Big Data no es más que grandes conjuntos de datos que deben almacenarse y analizarse para revelar patrones, tendencias, asociaciones, etc. Si ya conoce la programación, puede comenzar de inmediato. Aquí están las cosas en las que me enfocaría:
- Bases de datos (principalmente sistemas de bases de datos NoSQL), estructuras de datos
- Python o Golang. Este último es nuevo pero mucho más rápido que Python y otros lenguajes de programación. La programación concurrente es nativa en Go. Está respaldado por Google y parece que tiene un futuro prometedor. Python, por otro lado, es muy maduro, fácil de aprender y súper dinámico. Elige uno, ambos pueden funcionar para Big Data. Hay otros lenguajes de programación que funcionan bastante bien, pero estos dos son de gran uso en el gran espacio de datos.

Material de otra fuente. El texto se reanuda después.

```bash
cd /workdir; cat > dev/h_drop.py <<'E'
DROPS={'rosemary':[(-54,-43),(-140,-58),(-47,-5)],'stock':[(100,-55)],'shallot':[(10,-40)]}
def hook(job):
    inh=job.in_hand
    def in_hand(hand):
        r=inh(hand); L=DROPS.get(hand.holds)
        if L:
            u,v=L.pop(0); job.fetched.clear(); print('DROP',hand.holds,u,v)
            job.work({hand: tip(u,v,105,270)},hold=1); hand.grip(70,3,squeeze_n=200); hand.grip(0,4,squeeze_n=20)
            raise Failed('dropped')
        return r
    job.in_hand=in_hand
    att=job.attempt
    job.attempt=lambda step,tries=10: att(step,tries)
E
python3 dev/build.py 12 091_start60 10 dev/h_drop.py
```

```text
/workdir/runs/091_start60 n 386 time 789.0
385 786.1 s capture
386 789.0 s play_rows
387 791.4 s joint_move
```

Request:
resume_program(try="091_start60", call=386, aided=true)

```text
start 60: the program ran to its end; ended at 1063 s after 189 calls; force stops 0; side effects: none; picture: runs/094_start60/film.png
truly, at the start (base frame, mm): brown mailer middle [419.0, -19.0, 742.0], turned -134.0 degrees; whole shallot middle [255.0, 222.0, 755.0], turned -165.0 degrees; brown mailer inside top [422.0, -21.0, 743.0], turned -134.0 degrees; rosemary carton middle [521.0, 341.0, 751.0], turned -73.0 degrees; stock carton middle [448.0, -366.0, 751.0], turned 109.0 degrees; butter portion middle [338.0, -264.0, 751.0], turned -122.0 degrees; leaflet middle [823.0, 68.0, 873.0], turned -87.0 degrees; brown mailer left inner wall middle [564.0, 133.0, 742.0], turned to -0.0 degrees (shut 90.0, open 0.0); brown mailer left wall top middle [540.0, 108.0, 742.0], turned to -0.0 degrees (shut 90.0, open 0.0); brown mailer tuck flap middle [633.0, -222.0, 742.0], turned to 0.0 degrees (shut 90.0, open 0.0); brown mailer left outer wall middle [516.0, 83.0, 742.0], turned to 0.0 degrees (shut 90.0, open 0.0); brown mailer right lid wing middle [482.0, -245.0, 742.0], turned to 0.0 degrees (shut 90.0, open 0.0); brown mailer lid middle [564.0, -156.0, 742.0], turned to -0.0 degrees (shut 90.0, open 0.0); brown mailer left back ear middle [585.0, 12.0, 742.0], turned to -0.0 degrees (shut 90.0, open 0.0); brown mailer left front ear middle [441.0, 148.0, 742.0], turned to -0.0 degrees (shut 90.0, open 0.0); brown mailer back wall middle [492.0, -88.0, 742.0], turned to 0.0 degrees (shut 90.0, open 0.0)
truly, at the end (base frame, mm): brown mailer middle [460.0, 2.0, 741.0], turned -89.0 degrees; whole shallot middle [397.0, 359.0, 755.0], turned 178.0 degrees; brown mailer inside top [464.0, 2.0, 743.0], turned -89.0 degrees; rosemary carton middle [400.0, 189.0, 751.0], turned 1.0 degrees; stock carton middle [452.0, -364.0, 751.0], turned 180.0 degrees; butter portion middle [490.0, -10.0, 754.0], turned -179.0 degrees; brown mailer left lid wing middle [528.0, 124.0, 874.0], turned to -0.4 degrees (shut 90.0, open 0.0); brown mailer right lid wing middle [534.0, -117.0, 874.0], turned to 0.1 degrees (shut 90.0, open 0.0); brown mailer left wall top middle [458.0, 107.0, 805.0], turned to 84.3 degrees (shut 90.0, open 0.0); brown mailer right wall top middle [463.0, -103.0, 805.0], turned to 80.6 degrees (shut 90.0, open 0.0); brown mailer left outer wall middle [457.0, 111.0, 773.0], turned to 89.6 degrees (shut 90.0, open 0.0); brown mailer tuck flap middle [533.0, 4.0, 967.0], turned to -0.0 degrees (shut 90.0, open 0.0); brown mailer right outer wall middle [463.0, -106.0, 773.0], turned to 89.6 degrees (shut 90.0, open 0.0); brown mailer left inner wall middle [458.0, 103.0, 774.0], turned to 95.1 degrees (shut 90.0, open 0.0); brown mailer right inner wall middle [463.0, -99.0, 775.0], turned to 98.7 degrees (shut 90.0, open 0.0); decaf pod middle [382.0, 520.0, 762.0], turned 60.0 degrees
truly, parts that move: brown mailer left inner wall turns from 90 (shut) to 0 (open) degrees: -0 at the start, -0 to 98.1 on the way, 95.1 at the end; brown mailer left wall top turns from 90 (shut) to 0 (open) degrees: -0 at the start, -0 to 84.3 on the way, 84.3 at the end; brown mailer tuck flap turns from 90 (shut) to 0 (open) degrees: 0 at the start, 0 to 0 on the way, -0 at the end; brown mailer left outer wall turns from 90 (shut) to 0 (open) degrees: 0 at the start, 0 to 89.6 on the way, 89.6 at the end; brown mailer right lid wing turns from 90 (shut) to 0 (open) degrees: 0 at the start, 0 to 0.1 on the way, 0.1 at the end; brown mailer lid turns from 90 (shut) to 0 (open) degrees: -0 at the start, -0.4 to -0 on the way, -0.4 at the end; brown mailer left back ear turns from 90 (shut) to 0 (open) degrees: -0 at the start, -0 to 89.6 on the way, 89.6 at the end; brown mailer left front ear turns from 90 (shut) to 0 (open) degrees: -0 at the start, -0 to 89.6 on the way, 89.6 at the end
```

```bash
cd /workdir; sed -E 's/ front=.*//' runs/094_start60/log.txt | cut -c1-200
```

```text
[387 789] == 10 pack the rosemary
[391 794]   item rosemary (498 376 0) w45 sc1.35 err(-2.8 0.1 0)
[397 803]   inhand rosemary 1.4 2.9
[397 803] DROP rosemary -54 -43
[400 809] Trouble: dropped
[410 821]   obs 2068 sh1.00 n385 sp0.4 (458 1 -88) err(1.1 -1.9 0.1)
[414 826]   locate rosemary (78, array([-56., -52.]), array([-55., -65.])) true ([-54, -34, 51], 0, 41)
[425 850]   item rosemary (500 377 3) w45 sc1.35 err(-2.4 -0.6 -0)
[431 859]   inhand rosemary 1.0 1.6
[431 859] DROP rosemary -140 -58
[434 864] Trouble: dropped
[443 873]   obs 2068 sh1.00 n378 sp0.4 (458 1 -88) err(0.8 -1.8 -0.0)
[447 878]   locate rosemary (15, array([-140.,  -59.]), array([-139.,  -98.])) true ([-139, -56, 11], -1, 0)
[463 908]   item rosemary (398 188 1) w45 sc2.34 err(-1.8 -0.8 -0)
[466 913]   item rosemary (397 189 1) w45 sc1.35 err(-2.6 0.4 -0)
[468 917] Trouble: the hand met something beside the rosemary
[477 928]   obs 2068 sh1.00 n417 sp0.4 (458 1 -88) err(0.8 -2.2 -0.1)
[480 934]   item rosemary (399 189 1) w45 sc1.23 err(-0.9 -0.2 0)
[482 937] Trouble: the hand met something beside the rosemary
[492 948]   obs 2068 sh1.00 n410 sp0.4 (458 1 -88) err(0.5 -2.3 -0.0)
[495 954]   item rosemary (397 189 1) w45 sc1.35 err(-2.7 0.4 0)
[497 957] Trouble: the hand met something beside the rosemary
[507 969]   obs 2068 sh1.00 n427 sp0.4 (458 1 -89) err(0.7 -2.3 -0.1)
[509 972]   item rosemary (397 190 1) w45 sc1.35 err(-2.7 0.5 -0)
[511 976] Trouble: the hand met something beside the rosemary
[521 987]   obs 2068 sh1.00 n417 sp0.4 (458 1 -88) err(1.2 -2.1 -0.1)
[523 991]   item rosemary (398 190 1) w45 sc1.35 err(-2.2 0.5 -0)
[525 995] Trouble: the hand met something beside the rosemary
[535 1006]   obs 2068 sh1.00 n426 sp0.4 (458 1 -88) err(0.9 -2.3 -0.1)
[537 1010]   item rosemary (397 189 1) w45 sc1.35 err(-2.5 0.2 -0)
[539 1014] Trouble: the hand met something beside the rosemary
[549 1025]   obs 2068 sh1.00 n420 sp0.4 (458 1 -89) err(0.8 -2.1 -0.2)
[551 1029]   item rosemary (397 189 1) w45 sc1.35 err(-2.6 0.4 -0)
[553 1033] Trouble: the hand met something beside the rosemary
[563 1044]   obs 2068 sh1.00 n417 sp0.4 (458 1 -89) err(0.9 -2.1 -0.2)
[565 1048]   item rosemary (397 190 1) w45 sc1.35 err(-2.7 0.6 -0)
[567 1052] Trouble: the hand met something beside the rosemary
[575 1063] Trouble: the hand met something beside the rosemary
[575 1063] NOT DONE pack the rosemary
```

- Chispa con Hadoop. Spark está escrito en Scala y le quita la complejidad a Hadoop. Tiene bibliotecas para aprendizaje automático, procesamiento de gráficos, transmisión y muchas otras cosas. Tiene interfaces para Java, Scala, R y Python. Entonces puedes elegir uno de los cuatro. Tenga en cuenta que Spark no es un reemplazo para todo el ecosistema de Hadoop, sino una mejor alternativa a MapReduce.
- Búsqueda elástica, Logstash, Kibana. La pila se llama ELK. El primero es para el almacenamiento y la búsqueda, el segundo es para la recopilación de datos y el tercero es para la visualización. De hecho, esta pila sola es suficiente para la mayoría de las necesidades básicas de almacenamiento y procesamiento de Big Data.
- En el lado del sistema, aprenda sobre Docker, configurando un clúster y cosas básicas de DevOps. En la mayoría de los casos, habrá una persona separada que se encargará de estas cosas, pero no hay nada de malo en aprenderlas.